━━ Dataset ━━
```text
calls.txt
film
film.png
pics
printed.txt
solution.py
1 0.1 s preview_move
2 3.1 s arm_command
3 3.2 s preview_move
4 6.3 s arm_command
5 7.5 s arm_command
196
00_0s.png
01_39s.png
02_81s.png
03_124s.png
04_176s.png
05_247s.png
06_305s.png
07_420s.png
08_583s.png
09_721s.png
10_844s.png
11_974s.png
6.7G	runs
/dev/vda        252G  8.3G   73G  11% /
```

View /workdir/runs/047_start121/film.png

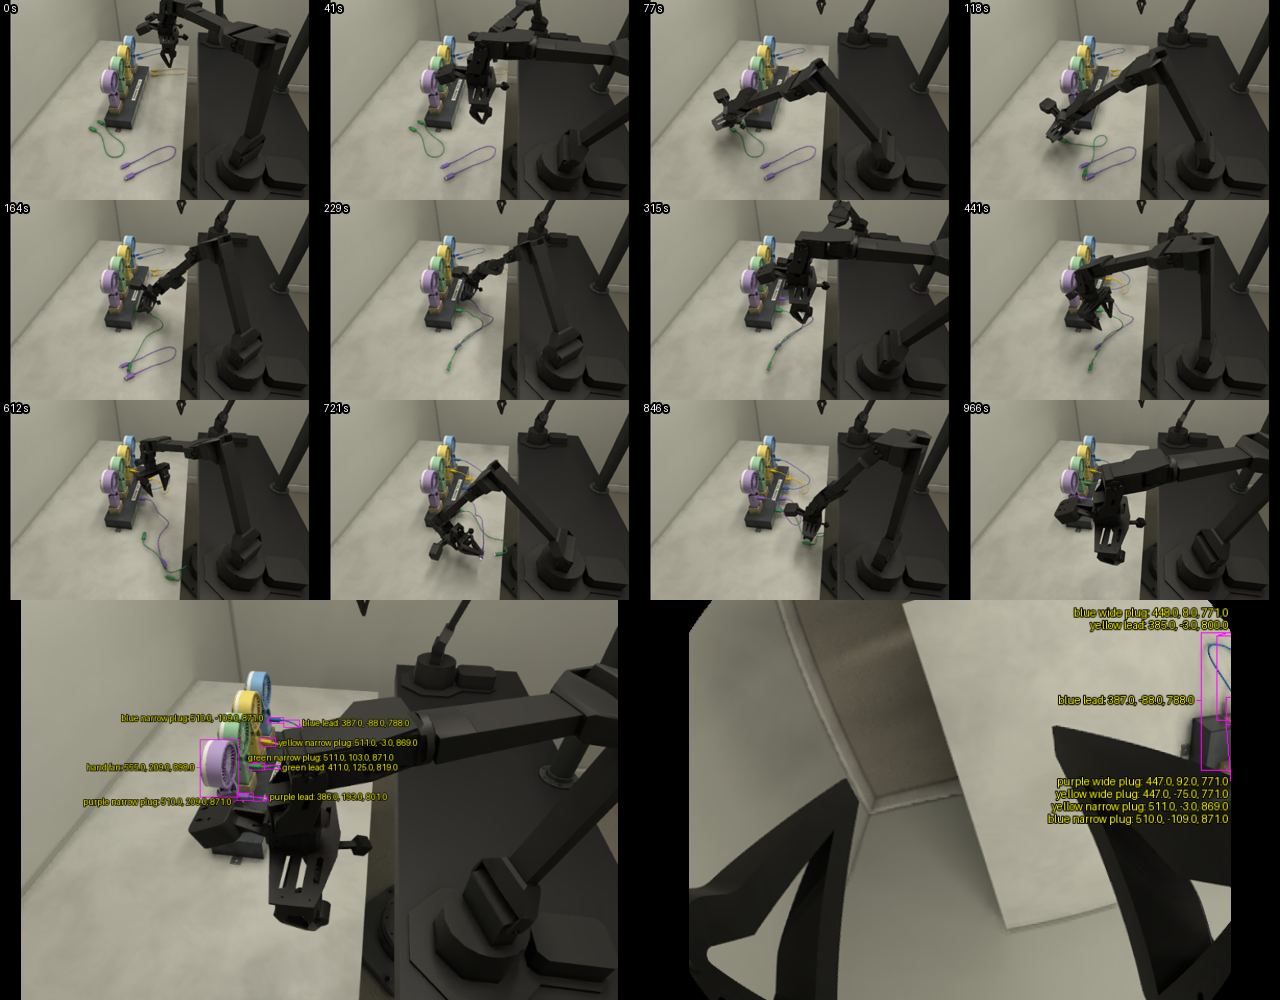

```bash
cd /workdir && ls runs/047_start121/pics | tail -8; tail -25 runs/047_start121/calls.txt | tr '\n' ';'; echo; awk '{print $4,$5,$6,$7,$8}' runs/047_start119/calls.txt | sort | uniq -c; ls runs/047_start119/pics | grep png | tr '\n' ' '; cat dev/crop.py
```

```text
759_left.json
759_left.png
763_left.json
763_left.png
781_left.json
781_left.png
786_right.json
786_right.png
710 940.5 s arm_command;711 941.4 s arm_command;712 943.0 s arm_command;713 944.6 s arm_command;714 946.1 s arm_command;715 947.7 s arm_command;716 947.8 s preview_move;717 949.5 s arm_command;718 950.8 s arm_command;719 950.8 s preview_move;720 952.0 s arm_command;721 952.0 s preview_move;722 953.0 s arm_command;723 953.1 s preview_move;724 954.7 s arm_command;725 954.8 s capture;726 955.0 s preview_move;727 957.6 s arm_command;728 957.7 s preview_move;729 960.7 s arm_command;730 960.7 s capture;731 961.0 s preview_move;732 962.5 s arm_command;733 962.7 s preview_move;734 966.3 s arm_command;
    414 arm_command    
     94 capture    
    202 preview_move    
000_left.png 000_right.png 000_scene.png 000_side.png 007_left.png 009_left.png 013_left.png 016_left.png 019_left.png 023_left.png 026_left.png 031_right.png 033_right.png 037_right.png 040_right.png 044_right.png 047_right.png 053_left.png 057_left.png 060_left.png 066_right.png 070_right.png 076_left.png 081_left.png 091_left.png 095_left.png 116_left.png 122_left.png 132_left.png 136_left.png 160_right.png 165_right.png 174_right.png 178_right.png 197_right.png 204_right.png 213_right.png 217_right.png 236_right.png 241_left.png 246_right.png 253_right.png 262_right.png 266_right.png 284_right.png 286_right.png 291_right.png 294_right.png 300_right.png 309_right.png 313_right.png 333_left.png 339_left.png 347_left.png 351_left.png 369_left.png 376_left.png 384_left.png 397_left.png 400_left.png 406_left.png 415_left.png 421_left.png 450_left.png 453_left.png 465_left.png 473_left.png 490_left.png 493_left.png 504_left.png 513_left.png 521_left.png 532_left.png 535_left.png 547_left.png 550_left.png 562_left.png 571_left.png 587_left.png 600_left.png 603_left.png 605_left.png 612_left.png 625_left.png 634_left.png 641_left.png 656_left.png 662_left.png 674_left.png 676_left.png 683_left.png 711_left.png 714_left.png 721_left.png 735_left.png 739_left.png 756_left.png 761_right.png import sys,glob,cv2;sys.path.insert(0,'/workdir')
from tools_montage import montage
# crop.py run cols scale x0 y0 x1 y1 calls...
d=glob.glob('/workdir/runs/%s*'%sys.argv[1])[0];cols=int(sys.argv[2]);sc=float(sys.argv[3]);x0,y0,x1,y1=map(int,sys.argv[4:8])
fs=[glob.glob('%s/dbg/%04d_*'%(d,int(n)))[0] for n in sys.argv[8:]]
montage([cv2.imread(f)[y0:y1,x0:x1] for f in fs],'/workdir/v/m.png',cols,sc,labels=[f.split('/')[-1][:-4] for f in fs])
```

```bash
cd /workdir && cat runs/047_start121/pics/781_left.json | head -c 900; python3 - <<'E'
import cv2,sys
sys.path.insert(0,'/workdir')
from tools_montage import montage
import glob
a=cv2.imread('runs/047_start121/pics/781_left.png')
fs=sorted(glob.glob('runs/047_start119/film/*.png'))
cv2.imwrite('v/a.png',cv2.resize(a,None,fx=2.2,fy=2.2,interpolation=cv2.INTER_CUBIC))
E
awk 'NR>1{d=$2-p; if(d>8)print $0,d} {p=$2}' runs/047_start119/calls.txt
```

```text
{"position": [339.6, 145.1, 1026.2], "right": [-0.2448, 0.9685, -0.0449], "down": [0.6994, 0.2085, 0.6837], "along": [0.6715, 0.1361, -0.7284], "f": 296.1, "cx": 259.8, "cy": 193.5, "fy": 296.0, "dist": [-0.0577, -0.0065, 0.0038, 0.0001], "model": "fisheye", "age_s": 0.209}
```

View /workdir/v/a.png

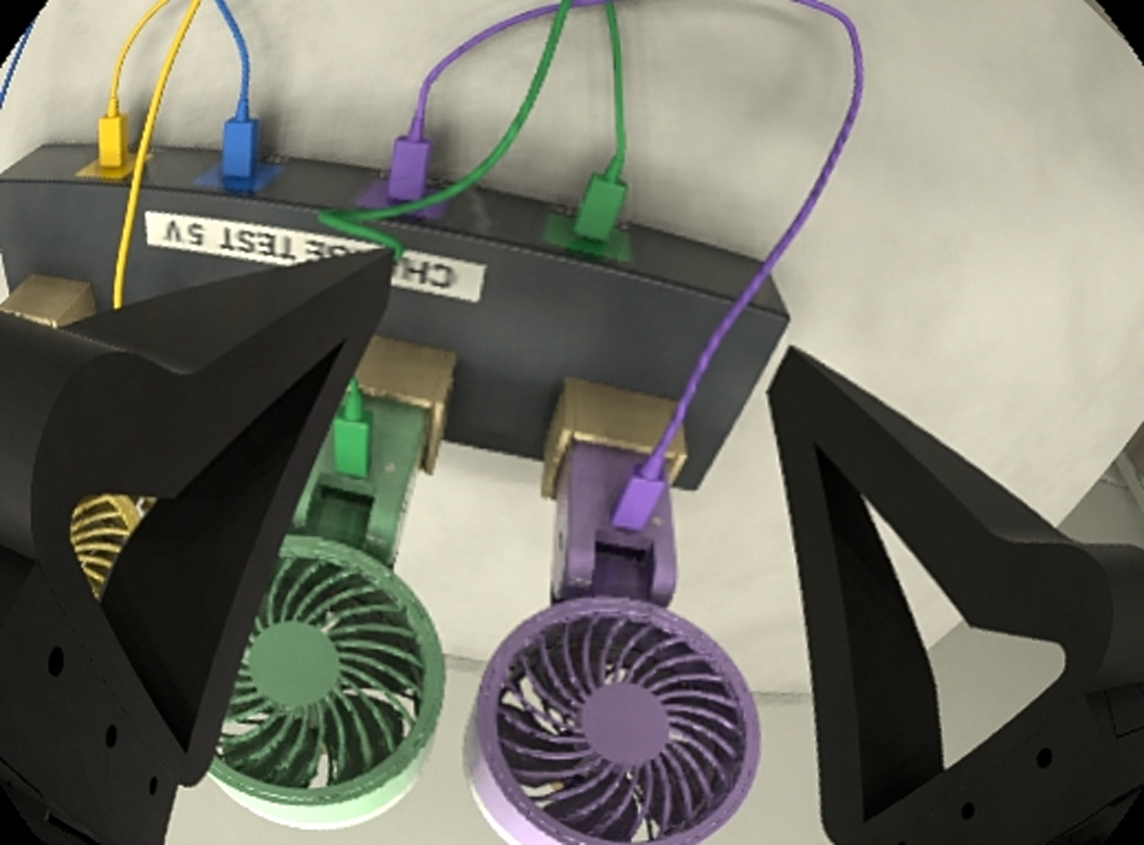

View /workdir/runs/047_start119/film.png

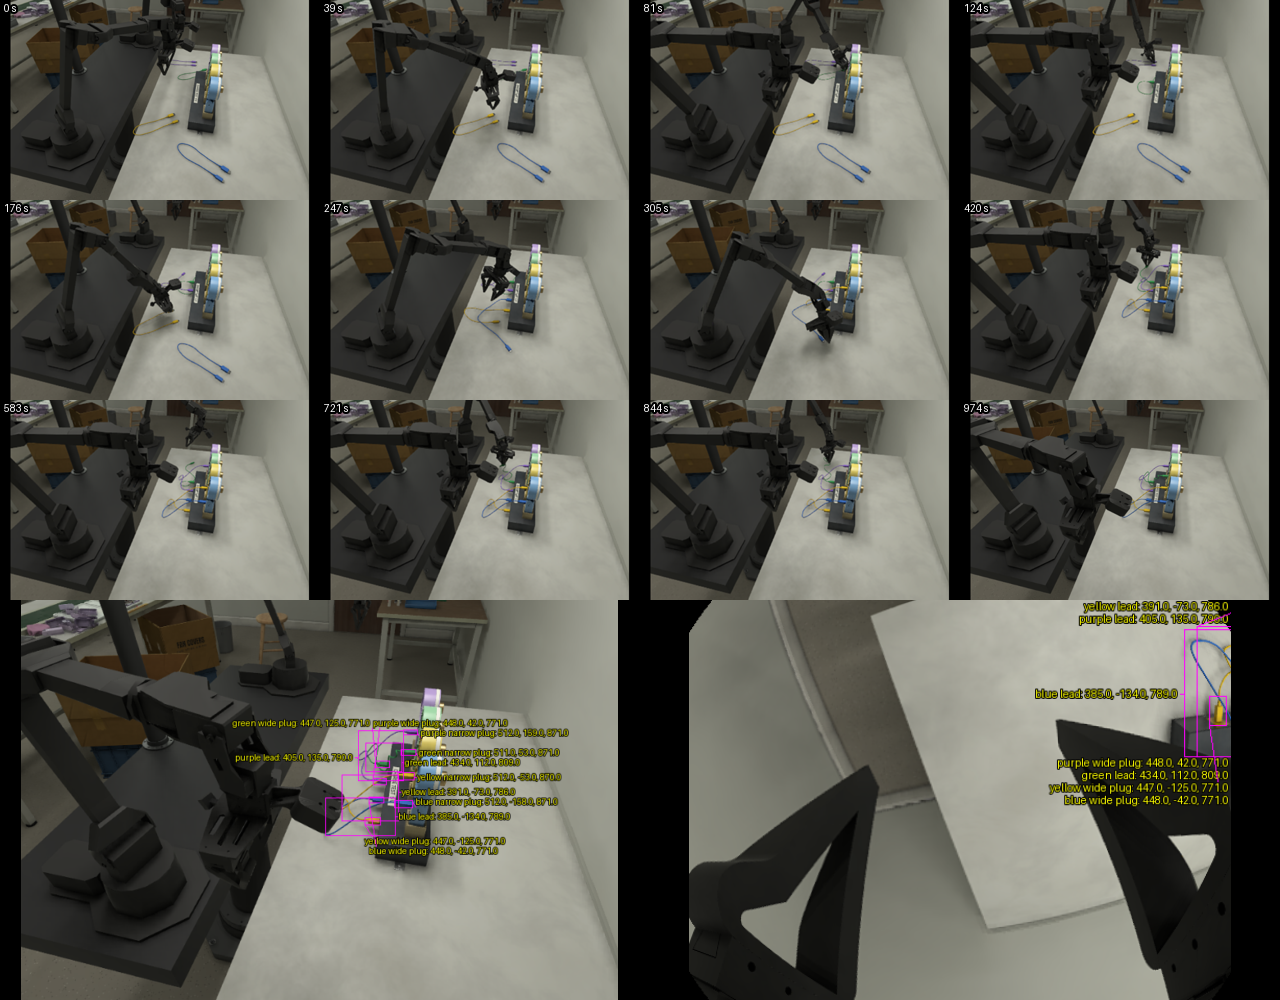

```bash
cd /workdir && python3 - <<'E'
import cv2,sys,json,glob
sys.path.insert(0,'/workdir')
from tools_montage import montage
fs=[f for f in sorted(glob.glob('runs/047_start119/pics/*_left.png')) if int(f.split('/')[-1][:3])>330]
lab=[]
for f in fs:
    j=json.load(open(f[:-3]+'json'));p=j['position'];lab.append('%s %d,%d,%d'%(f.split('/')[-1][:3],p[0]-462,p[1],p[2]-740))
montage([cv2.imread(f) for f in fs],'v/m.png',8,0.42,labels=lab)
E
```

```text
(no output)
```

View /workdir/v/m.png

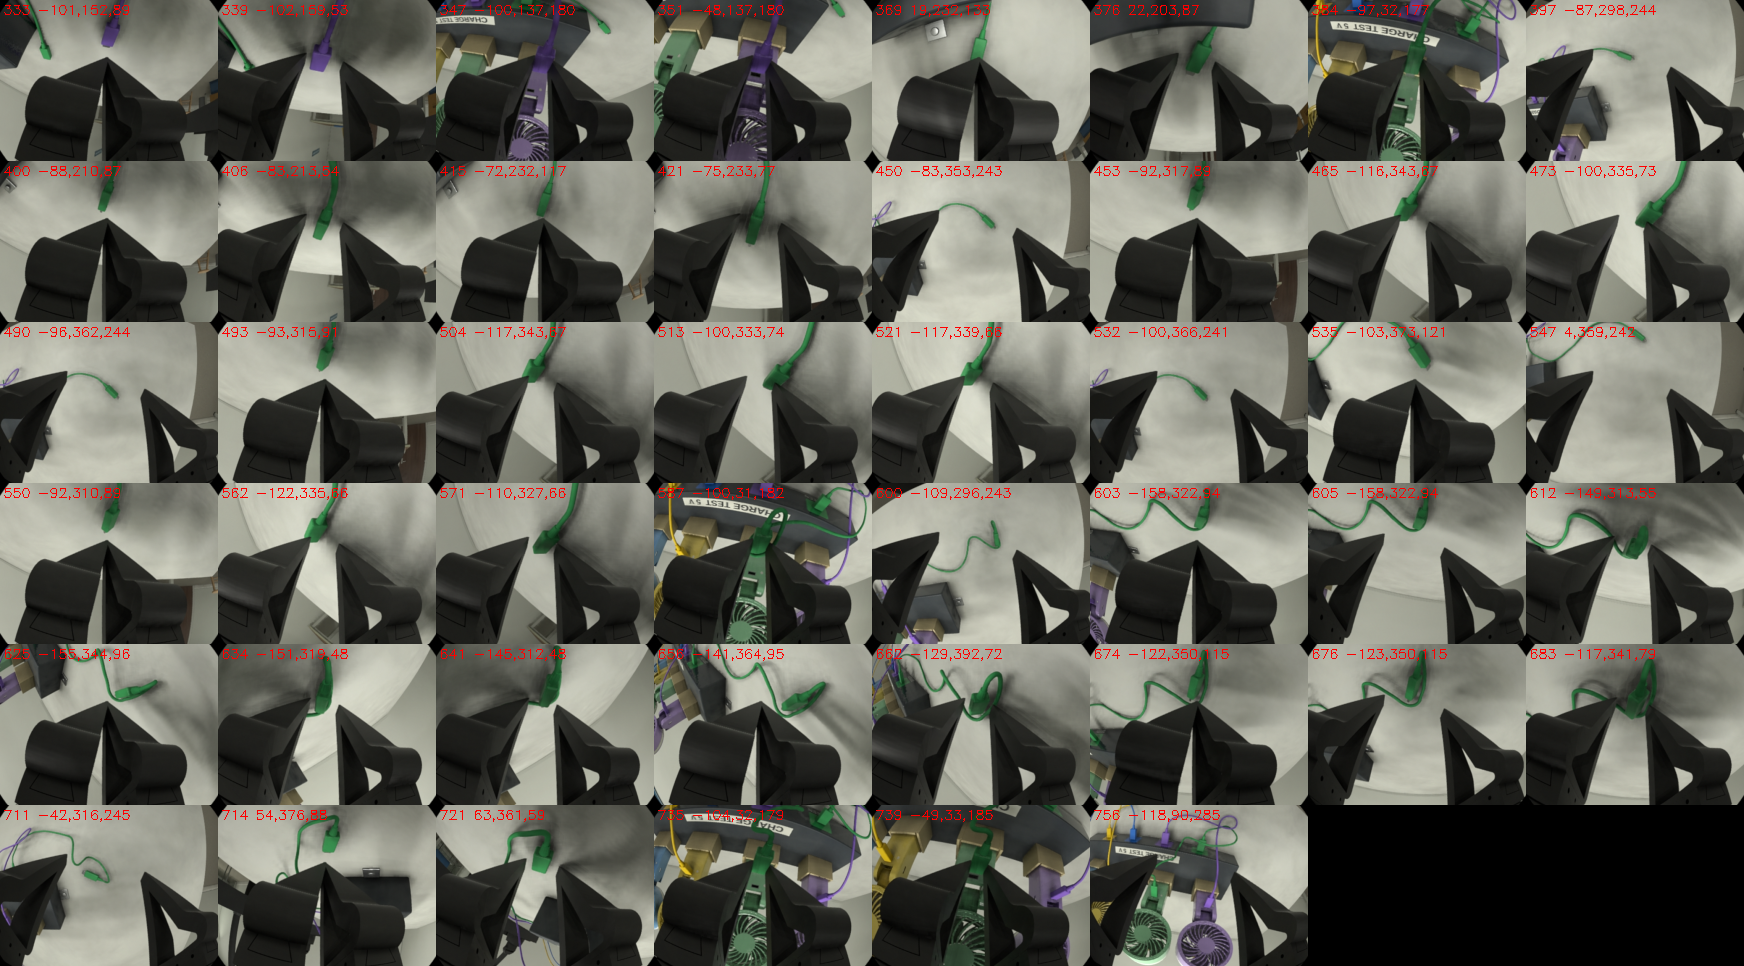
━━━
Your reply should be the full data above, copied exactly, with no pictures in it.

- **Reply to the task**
```text
calls.txt
film
film.png
pics
printed.txt
solution.py
1 0.1 s preview_move
2 3.1 s arm_command
3 3.2 s preview_move
4 6.3 s arm_command
5 7.5 s arm_command
196
00_0s.png
01_39s.png
02_81s.png
03_124s.png
04_176s.png
05_247s.png
06_305s.png
07_420s.png
08_583s.png
09_721s.png
10_844s.png
11_974s.png
6.7G	runs
/dev/vda        252G  8.3G   73G  11% /
```

View /workdir/runs/047_start121/film.png


```bash
cd /workdir && ls runs/047_start121/pics | tail -8; tail -25 runs/047_start121/calls.txt | tr '\n' ';'; echo; awk '{print $4,$5,$6,$7,$8}' runs/047_start119/calls.txt | sort | uniq -c; ls runs/047_start119/pics | grep png | tr '\n' ' '; cat dev/crop.py
```

```text
759_left.json
759_left.png
763_left.json
763_left.png
781_left.json
781_left.png
786_right.json
786_right.png
710 940.5 s arm_command;711 941.4 s arm_command;712 943.0 s arm_command;713 944.6 s arm_command;714 946.1 s arm_command;715 947.7 s arm_command;716 947.8 s preview_move;717 949.5 s arm_command;718 950.8 s arm_command;719 950.8 s preview_move;720 952.0 s arm_command;721 952.0 s preview_move;722 953.0 s arm_command;723 953.1 s preview_move;724 954.7 s arm_command;725 954.8 s capture;726 955.0 s preview_move;727 957.6 s arm_command;728 957.7 s preview_move;729 960.7 s arm_command;730 960.7 s capture;731 961.0 s preview_move;732 962.5 s arm_command;733 962.7 s preview_move;734 966.3 s arm_command;
    414 arm_command    
     94 capture    
    202 preview_move    
000_left.png 000_right.png 000_scene.png 000_side.png 007_left.png 009_left.png 013_left.png 016_left.png 019_left.png 023_left.png 026_left.png 031_right.png 033_right.png 037_right.png 040_right.png 044_right.png 047_right.png 053_left.png 057_left.png 060_left.png 066_right.png 070_right.png 076_left.png 081_left.png 091_left.png 095_left.png 116_left.png 122_left.png 132_left.png 136_left.png 160_right.png 165_right.png 174_right.png 178_right.png 197_right.png 204_right.png 213_right.png 217_right.png 236_right.png 241_left.png 246_right.png 253_right.png 262_right.png 266_right.png 284_right.png 286_right.png 291_right.png 294_right.png 300_right.png 309_right.png 313_right.png 333_left.png 339_left.png 347_left.png 351_left.png 369_left.png 376_left.png 384_left.png 397_left.png 400_left.png 406_left.png 415_left.png 421_left.png 450_left.png 453_left.png 465_left.png 473_left.png 490_left.png 493_left.png 504_left.png 513_left.png 521_left.png 532_left.png 535_left.png 547_left.png 550_left.png 562_left.png 571_left.png 587_left.png 600_left.png 603_left.png 605_left.png 612_left.png 625_left.png 634_left.png 641_left.png 656_left.png 662_left.png 674_left.png 676_left.png 683_left.png 711_left.png 714_left.png 721_left.png 735_left.png 739_left.png 756_left.png 761_right.png import sys,glob,cv2;sys.path.insert(0,'/workdir')
from tools_montage import montage
# crop.py run cols scale x0 y0 x1 y1 calls...
d=glob.glob('/workdir/runs/%s*'%sys.argv[1])[0];cols=int(sys.argv[2]);sc=float(sys.argv[3]);x0,y0,x1,y1=map(int,sys.argv[4:8])
fs=[glob.glob('%s/dbg/%04d_*'%(d,int(n)))[0] for n in sys.argv[8:]]
montage([cv2.imread(f)[y0:y1,x0:x1] for f in fs],'/workdir/v/m.png',cols,sc,labels=[f.split('/')[-1][:-4] for f in fs])
```

```bash
cd /workdir && cat runs/047_start121/pics/781_left.json | head -c 900; python3 - <<'E'
import cv2,sys
sys.path.insert(0,'/workdir')
from tools_montage import montage
import glob
a=cv2.imread('runs/047_start121/pics/781_left.png')
fs=sorted(glob.glob('runs/047_start119/film/*.png'))
cv2.imwrite('v/a.png',cv2.resize(a,None,fx=2.2,fy=2.2,interpolation=cv2.INTER_CUBIC))
E
awk 'NR>1{d=$2-p; if(d>8)print $0,d} {p=$2}' runs/047_start119/calls.txt
```

```text
{"position": [339.6, 145.1, 1026.2], "right": [-0.2448, 0.9685, -0.0449], "down": [0.6994, 0.2085, 0.6837], "along": [0.6715, 0.1361, -0.7284], "f": 296.1, "cx": 259.8, "cy": 193.5, "fy": 296.0, "dist": [-0.0577, -0.0065, 0.0038, 0.0001], "model": "fisheye", "age_s": 0.209}
```

View /workdir/v/a.png


View /workdir/runs/047_start119/film.png


```bash
cd /workdir && python3 - <<'E'
import cv2,sys,json,glob
sys.path.insert(0,'/workdir')
from tools_montage import montage
fs=[f for f in sorted(glob.glob('runs/047_start119/pics/*_left.png')) if int(f.split('/')[-1][:3])>330]
lab=[]
for f in fs:
    j=json.load(open(f[:-3]+'json'));p=j['position'];lab.append('%s %d,%d,%d'%(f.split('/')[-1][:3],p[0]-462,p[1],p[2]-740))
montage([cv2.imread(f) for f in fs],'v/m.png',8,0.42,labels=lab)
E
```

```text
(no output)
```

View /workdir/v/m.png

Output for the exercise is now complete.